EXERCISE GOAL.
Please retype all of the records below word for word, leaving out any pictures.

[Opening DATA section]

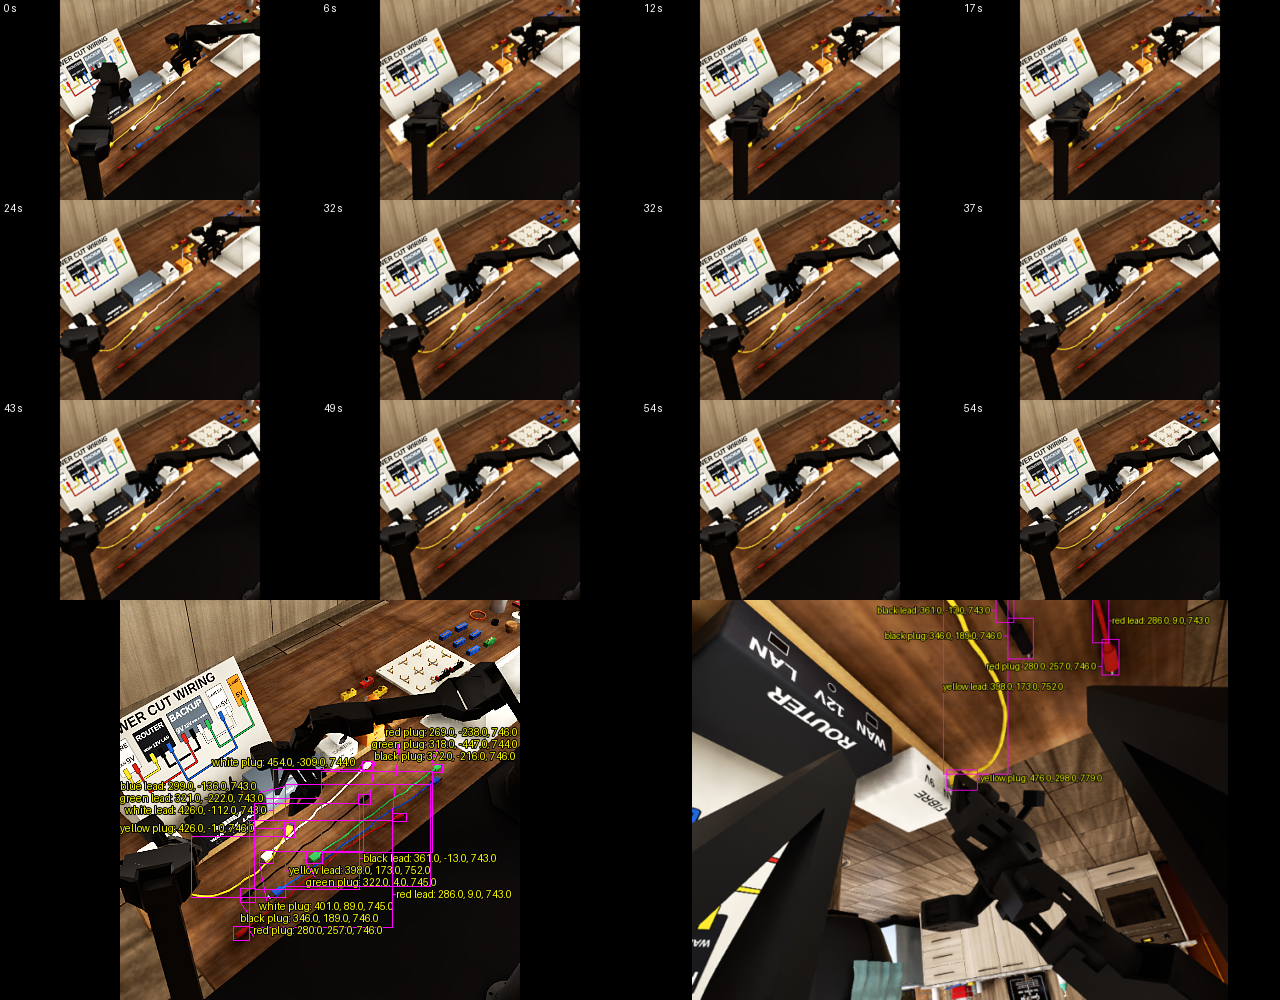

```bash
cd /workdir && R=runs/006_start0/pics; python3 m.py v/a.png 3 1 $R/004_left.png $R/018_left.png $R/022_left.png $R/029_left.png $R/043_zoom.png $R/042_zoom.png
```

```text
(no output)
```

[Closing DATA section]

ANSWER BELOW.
```bash
cd /workdir && R=runs/006_start0/pics; python3 m.py v/a.png 3 1 $R/004_left.png $R/018_left.png $R/022_left.png $R/029_left.png $R/043_zoom.png $R/042_zoom.png
```

```text
(no output)
```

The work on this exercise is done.